Mas o Laboratório Conjunto China-Portugal está aberto ao eventual interesse de outras universidades lusófonas além de Évora, diz Pan Yiting. Isto porque também quer apostar na conservação de património arquitetónico “com influências tanto chinesas como estrangeiras, como os edifícios em Macau”, diz a académica.

“Podemos tornar-nos uma referência em termos de políticas e tecnologia para ajudar as cidades da China continental a aprender com as práticas de Macau”, defende Li Chaosu (ver caixa).

Um tipo de arquitetura que se encontra em muitas das cidades portuárias chinesas cedidas a países ocidentais após as Guerras do Ópio, no século 19, e até no campus principal da Universidade de Soochow, fundada em 1900.

Uma Faixa, Uma Rota

O primeiro contacto entre as universidades de Suzhou e de Évora aconteceu em Outubro de 2016, quando António Candeias visitou a cidade chinesa e assinou um memorando de entendimento. “Foi o início da nossa relação amigável e o estabelecimento de um modelo geral de cooperação”, recorda Pan Yiting.

Na altura o objetivo do acordo com Évora era promover o intercâmbio em torno da língua e cultura portuguesas, diz a académica. O interesse em cooperar também na conservação do património surgiu à medida que a Universidade de Soochow decidiu reforçar a capacidade de investigação nesta área.

A instituição chinesa contactou então a Universidade de Évora e a Universidade Cidade de Macau, tendo as três partes trabalhado em conjunto para preparar uma proposta entregue no ano passado ao Ministério da Ciência e Tecnologia chinês.

O ministério aprovou o projeto no início deste ano, diz Pan Yiting, e em setembro passado incluiu o Laboratório Conjunto China-Portugal numa lista de projetos prioritários de cooperação internacional.
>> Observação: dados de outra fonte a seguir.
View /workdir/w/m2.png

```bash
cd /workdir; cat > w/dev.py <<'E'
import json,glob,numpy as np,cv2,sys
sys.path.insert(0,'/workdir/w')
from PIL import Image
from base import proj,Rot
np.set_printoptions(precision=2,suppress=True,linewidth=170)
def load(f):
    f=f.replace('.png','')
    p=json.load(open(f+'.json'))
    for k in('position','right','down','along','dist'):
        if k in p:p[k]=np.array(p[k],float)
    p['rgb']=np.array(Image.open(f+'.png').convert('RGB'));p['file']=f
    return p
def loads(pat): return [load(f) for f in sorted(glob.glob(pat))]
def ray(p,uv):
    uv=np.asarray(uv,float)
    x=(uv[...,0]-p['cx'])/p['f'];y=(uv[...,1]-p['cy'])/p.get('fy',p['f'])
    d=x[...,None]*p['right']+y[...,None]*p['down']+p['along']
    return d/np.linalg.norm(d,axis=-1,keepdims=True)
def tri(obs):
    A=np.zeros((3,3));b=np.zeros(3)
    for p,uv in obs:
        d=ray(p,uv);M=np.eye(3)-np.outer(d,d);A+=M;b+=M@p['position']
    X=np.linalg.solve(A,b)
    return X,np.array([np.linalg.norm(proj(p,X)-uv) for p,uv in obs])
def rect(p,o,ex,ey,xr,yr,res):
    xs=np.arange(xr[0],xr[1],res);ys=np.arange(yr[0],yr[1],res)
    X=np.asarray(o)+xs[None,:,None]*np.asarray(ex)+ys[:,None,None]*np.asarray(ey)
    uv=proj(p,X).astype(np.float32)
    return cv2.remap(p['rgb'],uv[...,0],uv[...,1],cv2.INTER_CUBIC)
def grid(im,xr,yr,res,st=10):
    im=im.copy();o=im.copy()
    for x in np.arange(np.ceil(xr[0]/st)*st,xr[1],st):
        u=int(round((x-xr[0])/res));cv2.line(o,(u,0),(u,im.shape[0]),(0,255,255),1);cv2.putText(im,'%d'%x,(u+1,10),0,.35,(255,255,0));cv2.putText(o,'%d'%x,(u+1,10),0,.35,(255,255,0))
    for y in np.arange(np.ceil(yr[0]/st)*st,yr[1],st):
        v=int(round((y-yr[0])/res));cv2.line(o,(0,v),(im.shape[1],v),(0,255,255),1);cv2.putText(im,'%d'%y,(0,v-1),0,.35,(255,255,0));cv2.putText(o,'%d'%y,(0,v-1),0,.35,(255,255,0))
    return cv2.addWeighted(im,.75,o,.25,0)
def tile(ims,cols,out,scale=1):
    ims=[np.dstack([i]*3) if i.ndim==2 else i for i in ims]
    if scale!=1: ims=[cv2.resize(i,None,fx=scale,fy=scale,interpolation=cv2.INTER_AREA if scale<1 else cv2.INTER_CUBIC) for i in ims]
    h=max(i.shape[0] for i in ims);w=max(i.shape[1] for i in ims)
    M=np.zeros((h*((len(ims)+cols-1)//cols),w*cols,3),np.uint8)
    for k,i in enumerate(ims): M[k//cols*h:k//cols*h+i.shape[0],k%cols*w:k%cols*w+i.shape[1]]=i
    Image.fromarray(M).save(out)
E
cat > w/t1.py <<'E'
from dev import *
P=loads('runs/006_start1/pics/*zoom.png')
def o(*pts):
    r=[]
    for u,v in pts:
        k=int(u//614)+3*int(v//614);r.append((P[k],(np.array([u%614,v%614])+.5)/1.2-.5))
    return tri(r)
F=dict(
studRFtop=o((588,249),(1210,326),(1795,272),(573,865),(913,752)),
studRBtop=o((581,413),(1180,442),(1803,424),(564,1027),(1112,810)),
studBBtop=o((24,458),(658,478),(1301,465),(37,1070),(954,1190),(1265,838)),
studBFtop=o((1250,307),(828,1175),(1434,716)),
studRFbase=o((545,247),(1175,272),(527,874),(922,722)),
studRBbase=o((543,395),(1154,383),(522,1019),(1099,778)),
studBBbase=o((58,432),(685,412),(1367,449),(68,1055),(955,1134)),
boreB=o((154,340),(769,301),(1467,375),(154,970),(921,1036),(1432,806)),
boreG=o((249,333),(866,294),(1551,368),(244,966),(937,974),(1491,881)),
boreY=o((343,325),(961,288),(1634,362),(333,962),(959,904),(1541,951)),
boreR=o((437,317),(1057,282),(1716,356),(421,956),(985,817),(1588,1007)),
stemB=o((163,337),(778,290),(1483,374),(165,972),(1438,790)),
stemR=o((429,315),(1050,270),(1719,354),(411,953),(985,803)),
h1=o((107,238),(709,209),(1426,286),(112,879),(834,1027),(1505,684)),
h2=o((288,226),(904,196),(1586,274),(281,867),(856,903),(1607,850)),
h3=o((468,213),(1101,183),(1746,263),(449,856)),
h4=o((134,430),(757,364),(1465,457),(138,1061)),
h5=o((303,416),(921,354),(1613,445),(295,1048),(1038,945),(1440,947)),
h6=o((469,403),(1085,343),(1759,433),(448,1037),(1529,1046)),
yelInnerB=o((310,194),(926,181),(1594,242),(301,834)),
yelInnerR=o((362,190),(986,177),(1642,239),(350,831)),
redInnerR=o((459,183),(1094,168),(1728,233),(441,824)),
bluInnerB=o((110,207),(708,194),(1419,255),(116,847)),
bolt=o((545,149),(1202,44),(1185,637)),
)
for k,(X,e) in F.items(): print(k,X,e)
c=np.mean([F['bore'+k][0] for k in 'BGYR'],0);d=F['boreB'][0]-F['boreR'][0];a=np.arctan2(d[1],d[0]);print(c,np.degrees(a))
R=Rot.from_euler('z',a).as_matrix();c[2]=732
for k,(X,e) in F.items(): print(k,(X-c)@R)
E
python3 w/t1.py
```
No âmbito da iniciativa chinesa Uma Faixa, Uma Rota, as autoridades encorajaram as universidades e centros de investigação locais a procurar parceiros internacionais nos países que faziam parte da histórica Rota da Seda, sublinha a académica.

Embora Portugal não faça oficialmente parte de Uma Faixa, Uma Rota, foi o primeiro país da Europa Ocidental a assinar um acordo de cooperação com a iniciativa chinesa, em dezembro de 2018, durante uma visita de Estado do Presidente da China, Xi Jinping.

Ligação rápida Évora-Macau

A ligação à universidade de Suzhou surgiu através de uma parceria já existente entre a Universidade de Évora e a Universidade Cidade de Macau (UCM), diz António Candeias.

A instituição de Macau vai financiar uma cátedra dedicada ao desenvolvimento sustentável do património cultural em Évora.

Um conceito que junta três dimensões – económica, ambiental e social –, diz Li Chaosu. Ele dá como exemplo “a atual política do Governo de Macau, segundo a qual o investimento na conservação do património tem de criar valor, seja financeiro ou para a sociedade”.

A Faculdade de Inovação e Design da UCM tem já um mestrado em planeamento urbano, mas não tem qualquer curso de conservação do património. “No futuro talvez possamos lançar um programa conjunto de licenciatura ou mestrado” com a Universidade de Évora, diz Li Chaosu.

Um primeiro passo seria um curso de verão que possa juntar estudantes de Macau e de Évora, um plano que está dependente da evolução da pandemia.

A covid-19 tem também adiado a deslocação de um investigador português para começar a montar em Macau um laboratório instrumental afiliado ao laboratório Hércules, num projeto que recebeu financiamento da Fundação Macau. “Esperemos que ele possa vir no próximo verão”, diz Li Chaosu.